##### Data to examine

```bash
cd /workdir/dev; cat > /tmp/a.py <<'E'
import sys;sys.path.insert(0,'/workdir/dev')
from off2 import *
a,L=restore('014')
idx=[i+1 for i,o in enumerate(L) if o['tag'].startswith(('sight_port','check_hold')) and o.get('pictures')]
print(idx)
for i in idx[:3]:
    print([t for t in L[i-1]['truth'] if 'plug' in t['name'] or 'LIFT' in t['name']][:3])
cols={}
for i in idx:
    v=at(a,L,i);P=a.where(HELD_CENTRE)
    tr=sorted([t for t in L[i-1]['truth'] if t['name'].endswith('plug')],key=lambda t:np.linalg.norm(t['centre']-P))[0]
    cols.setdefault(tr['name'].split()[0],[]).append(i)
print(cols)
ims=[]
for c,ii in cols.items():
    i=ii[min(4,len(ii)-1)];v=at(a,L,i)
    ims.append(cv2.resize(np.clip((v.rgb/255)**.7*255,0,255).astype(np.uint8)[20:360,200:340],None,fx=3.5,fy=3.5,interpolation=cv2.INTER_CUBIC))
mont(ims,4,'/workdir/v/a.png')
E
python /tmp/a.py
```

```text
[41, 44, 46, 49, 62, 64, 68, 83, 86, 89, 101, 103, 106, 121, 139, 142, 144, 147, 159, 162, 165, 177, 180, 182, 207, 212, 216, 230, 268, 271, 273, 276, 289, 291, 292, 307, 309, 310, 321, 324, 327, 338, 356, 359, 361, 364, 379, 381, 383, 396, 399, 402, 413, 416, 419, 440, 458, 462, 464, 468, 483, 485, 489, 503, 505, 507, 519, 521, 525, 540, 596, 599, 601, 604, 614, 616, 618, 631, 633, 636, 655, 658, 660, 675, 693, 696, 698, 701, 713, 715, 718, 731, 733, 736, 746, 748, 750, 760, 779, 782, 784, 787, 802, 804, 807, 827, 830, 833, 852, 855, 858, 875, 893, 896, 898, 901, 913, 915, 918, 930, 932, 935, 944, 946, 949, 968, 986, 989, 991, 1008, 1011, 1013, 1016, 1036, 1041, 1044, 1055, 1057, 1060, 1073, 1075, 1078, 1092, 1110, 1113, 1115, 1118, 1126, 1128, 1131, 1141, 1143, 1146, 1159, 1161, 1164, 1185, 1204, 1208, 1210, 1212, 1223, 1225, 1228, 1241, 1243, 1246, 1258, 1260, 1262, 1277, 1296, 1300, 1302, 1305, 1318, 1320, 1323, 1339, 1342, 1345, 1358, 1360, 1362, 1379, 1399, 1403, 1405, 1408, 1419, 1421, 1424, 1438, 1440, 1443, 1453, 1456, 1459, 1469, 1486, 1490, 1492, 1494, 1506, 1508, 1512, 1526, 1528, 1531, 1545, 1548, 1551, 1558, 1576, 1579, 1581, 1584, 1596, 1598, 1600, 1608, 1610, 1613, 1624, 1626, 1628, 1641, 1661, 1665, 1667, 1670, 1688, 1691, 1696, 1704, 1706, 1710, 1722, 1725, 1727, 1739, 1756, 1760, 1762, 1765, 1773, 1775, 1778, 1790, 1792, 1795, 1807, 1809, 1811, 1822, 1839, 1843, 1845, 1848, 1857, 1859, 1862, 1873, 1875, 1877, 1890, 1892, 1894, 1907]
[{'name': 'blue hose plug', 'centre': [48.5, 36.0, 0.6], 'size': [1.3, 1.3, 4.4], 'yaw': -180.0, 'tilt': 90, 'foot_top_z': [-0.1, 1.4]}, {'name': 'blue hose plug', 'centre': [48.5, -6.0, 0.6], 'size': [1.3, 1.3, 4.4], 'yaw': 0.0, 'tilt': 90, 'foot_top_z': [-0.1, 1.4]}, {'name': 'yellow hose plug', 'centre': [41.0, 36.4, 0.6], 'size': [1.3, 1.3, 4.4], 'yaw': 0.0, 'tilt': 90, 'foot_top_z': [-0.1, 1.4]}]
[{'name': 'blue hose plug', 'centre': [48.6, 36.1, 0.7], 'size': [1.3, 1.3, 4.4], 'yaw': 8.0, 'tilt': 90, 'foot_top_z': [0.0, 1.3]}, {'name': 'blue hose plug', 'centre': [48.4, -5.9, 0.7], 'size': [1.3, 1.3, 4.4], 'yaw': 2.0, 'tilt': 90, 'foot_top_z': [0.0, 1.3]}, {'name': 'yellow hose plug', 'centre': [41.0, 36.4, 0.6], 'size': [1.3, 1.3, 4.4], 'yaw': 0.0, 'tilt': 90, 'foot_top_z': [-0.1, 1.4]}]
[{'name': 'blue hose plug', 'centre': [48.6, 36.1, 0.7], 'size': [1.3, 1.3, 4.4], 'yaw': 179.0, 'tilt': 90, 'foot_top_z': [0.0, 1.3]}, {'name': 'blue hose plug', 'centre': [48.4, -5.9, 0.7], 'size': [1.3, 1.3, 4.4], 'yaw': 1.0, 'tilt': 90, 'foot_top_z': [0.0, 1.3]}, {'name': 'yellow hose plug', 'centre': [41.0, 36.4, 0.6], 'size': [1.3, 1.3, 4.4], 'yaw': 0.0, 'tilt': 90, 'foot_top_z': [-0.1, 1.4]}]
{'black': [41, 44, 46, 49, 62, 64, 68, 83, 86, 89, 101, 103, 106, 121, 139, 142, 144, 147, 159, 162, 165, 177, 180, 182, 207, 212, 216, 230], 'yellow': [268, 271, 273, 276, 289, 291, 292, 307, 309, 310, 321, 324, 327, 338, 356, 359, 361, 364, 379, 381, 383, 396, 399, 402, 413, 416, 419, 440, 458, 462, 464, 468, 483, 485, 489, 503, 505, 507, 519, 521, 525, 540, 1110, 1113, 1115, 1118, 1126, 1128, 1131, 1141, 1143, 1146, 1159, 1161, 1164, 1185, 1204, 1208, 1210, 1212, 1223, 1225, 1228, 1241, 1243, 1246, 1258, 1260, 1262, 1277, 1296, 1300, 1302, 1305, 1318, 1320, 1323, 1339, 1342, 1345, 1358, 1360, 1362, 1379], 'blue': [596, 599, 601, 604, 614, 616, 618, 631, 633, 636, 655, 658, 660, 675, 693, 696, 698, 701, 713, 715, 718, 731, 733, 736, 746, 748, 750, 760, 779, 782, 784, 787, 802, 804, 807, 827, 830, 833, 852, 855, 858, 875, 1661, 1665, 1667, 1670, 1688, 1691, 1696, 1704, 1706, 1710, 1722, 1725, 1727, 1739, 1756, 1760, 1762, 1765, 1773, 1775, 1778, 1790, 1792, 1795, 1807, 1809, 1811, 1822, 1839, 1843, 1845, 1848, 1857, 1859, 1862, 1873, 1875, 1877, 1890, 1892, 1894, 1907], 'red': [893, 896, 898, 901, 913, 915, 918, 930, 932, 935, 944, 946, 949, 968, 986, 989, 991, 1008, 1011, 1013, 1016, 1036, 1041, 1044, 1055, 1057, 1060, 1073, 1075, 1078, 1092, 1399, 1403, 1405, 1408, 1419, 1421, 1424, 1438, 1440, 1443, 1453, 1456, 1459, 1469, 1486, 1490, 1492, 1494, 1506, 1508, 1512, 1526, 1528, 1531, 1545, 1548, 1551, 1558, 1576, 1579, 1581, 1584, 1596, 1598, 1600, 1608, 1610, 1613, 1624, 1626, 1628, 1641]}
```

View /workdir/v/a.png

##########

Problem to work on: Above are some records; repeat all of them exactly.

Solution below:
```bash
cd /workdir/dev; cat > /tmp/a.py <<'E'
import sys;sys.path.insert(0,'/workdir/dev')
from off2 import *
a,L=restore('014')
idx=[i+1 for i,o in enumerate(L) if o['tag'].startswith(('sight_port','check_hold')) and o.get('pictures')]
print(idx)
for i in idx[:3]:
    print([t for t in L[i-1]['truth'] if 'plug' in t['name'] or 'LIFT' in t['name']][:3])
cols={}
for i in idx:
    v=at(a,L,i);P=a.where(HELD_CENTRE)
    tr=sorted([t for t in L[i-1]['truth'] if t['name'].endswith('plug')],key=lambda t:np.linalg.norm(t['centre']-P))[0]
    cols.setdefault(tr['name'].split()[0],[]).append(i)
print(cols)
ims=[]
for c,ii in cols.items():
    i=ii[min(4,len(ii)-1)];v=at(a,L,i)
    ims.append(cv2.resize(np.clip((v.rgb/255)**.7*255,0,255).astype(np.uint8)[20:360,200:340],None,fx=3.5,fy=3.5,interpolation=cv2.INTER_CUBIC))
mont(ims,4,'/workdir/v/a.png')
E
python /tmp/a.py
```

```text
[41, 44, 46, 49, 62, 64, 68, 83, 86, 89, 101, 103, 106, 121, 139, 142, 144, 147, 159, 162, 165, 177, 180, 182, 207, 212, 216, 230, 268, 271, 273, 276, 289, 291, 292, 307, 309, 310, 321, 324, 327, 338, 356, 359, 361, 364, 379, 381, 383, 396, 399, 402, 413, 416, 419, 440, 458, 462, 464, 468, 483, 485, 489, 503, 505, 507, 519, 521, 525, 540, 596, 599, 601, 604, 614, 616, 618, 631, 633, 636, 655, 658, 660, 675, 693, 696, 698, 701, 713, 715, 718, 731, 733, 736, 746, 748, 750, 760, 779, 782, 784, 787, 802, 804, 807, 827, 830, 833, 852, 855, 858, 875, 893, 896, 898, 901, 913, 915, 918, 930, 932, 935, 944, 946, 949, 968, 986, 989, 991, 1008, 1011, 1013, 1016, 1036, 1041, 1044, 1055, 1057, 1060, 1073, 1075, 1078, 1092, 1110, 1113, 1115, 1118, 1126, 1128, 1131, 1141, 1143, 1146, 1159, 1161, 1164, 1185, 1204, 1208, 1210, 1212, 1223, 1225, 1228, 1241, 1243, 1246, 1258, 1260, 1262, 1277, 1296, 1300, 1302, 1305, 1318, 1320, 1323, 1339, 1342, 1345, 1358, 1360, 1362, 1379, 1399, 1403, 1405, 1408, 1419, 1421, 1424, 1438, 1440, 1443, 1453, 1456, 1459, 1469, 1486, 1490, 1492, 1494, 1506, 1508, 1512, 1526, 1528, 1531, 1545, 1548, 1551, 1558, 1576, 1579, 1581, 1584, 1596, 1598, 1600, 1608, 1610, 1613, 1624, 1626, 1628, 1641, 1661, 1665, 1667, 1670, 1688, 1691, 1696, 1704, 1706, 1710, 1722, 1725, 1727, 1739, 1756, 1760, 1762, 1765, 1773, 1775, 1778, 1790, 1792, 1795, 1807, 1809, 1811, 1822, 1839, 1843, 1845, 1848, 1857, 1859, 1862, 1873, 1875, 1877, 1890, 1892, 1894, 1907]
[{'name': 'blue hose plug', 'centre': [48.5, 36.0, 0.6], 'size': [1.3, 1.3, 4.4], 'yaw': -180.0, 'tilt': 90, 'foot_top_z': [-0.1, 1.4]}, {'name': 'blue hose plug', 'centre': [48.5, -6.0, 0.6], 'size': [1.3, 1.3, 4.4], 'yaw': 0.0, 'tilt': 90, 'foot_top_z': [-0.1, 1.4]}, {'name': 'yellow hose plug', 'centre': [41.0, 36.4, 0.6], 'size': [1.3, 1.3, 4.4], 'yaw': 0.0, 'tilt': 90, 'foot_top_z': [-0.1, 1.4]}]
[{'name': 'blue hose plug', 'centre': [48.6, 36.1, 0.7], 'size': [1.3, 1.3, 4.4], 'yaw': 8.0, 'tilt': 90, 'foot_top_z': [0.0, 1.3]}, {'name': 'blue hose plug', 'centre': [48.4, -5.9, 0.7], 'size': [1.3, 1.3, 4.4], 'yaw': 2.0, 'tilt': 90, 'foot_top_z': [0.0, 1.3]}, {'name': 'yellow hose plug', 'centre': [41.0, 36.4, 0.6], 'size': [1.3, 1.3, 4.4], 'yaw': 0.0, 'tilt': 90, 'foot_top_z': [-0.1, 1.4]}]
[{'name': 'blue hose plug', 'centre': [48.6, 36.1, 0.7], 'size': [1.3, 1.3, 4.4], 'yaw': 179.0, 'tilt': 90, 'foot_top_z': [0.0, 1.3]}, {'name': 'blue hose plug', 'centre': [48.4, -5.9, 0.7], 'size': [1.3, 1.3, 4.4], 'yaw': 1.0, 'tilt': 90, 'foot_top_z': [0.0, 1.3]}, {'name': 'yellow hose plug', 'centre': [41.0, 36.4, 0.6], 'size': [1.3, 1.3, 4.4], 'yaw': 0.0, 'tilt': 90, 'foot_top_z': [-0.1, 1.4]}]
{'black': [41, 44, 46, 49, 62, 64, 68, 83, 86, 89, 101, 103, 106, 121, 139, 142, 144, 147, 159, 162, 165, 177, 180, 182, 207, 212, 216, 230], 'yellow': [268, 271, 273, 276, 289, 291, 292, 307, 309, 310, 321, 324, 327, 338, 356, 359, 361, 364, 379, 381, 383, 396, 399, 402, 413, 416, 419, 440, 458, 462, 464, 468, 483, 485, 489, 503, 505, 507, 519, 521, 525, 540, 1110, 1113, 1115, 1118, 1126, 1128, 1131, 1141, 1143, 1146, 1159, 1161, 1164, 1185, 1204, 1208, 1210, 1212, 1223, 1225, 1228, 1241, 1243, 1246, 1258, 1260, 1262, 1277, 1296, 1300, 1302, 1305, 1318, 1320, 1323, 1339, 1342, 1345, 1358, 1360, 1362, 1379], 'blue': [596, 599, 601, 604, 614, 616, 618, 631, 633, 636, 655, 658, 660, 675, 693, 696, 698, 701, 713, 715, 718, 731, 733, 736, 746, 748, 750, 760, 779, 782, 784, 787, 802, 804, 807, 827, 830, 833, 852, 855, 858, 875, 1661, 1665, 1667, 1670, 1688, 1691, 1696, 1704, 1706, 1710, 1722, 1725, 1727, 1739, 1756, 1760, 1762, 1765, 1773, 1775, 1778, 1790, 1792, 1795, 1807, 1809, 1811, 1822, 1839, 1843, 1845, 1848, 1857, 1859, 1862, 1873, 1875, 1877, 1890, 1892, 1894, 1907], 'red': [893, 896, 898, 901, 913, 915, 918, 930, 932, 935, 944, 946, 949, 968, 986, 989, 991, 1008, 1011, 1013, 1016, 1036, 1041, 1044, 1055, 1057, 1060, 1073, 1075, 1078, 1092, 1399, 1403, 1405, 1408, 1419, 1421, 1424, 1438, 1440, 1443, 1453, 1456, 1459, 1469, 1486, 1490, 1492, 1494, 1506, 1508, 1512, 1526, 1528, 1531, 1545, 1548, 1551, 1558, 1576, 1579, 1581, 1584, 1596, 1598, 1600, 1608, 1610, 1613, 1624, 1626, 1628, 1641]}
```

View /workdir/v/a.png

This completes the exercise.